Illustration from the book of Kells and prayer 'Be thou my Vision'

The Christianity practiced by the Celtic churches came to these islands before the emissaries of the Church of Rome landed in Kent with St Augustine. St Columba is said to have died on the day that Augustine landed.
The original missionaries spoke Greek and their liturgies and the way in which they dated Easter point to their having originated in the eastern half of the empire. There is evidence that the Druids welcomed the new religion and that the two belief-systems were gradually assimilated. Celtic priests shaved the front of their heads in the Druid manner and men who had been druids continued as christian priests. Columba himself, Colmcille of our hearts, was the son of a druid and educated in a druid college. It was a Celtic monk, Pelagius, who promulgated the famous Pelagian 'Heresy' which denied both the concept of Original Sin and Man's position at the centre of the created universe.

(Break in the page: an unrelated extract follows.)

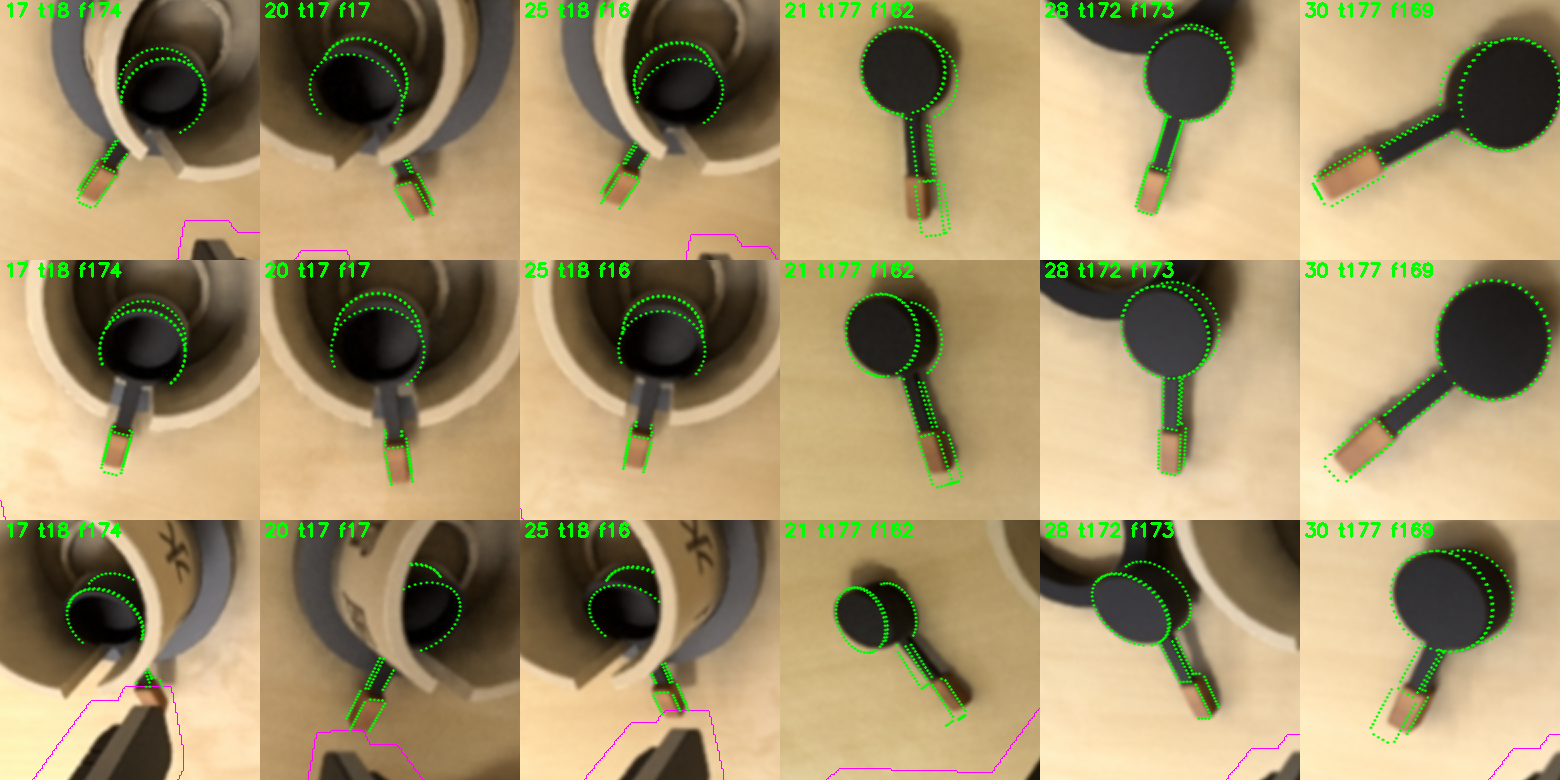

When the two forms of Christianity met up, the Celtic from the North and west and the Roman from the East, they at first co-existed peacefully, even sharing the same churches, but eventually, political events forced the churchmen to unite and at the historic Synod of Whitby, the Roman version gained the ascendancy. In Ireland and Scotland, however, and even in many parts of England, the old celtic ways survived, although at various periods of history they were frowned upon, and so we have a legacy of celtic prayers preserved in the Gaelic language.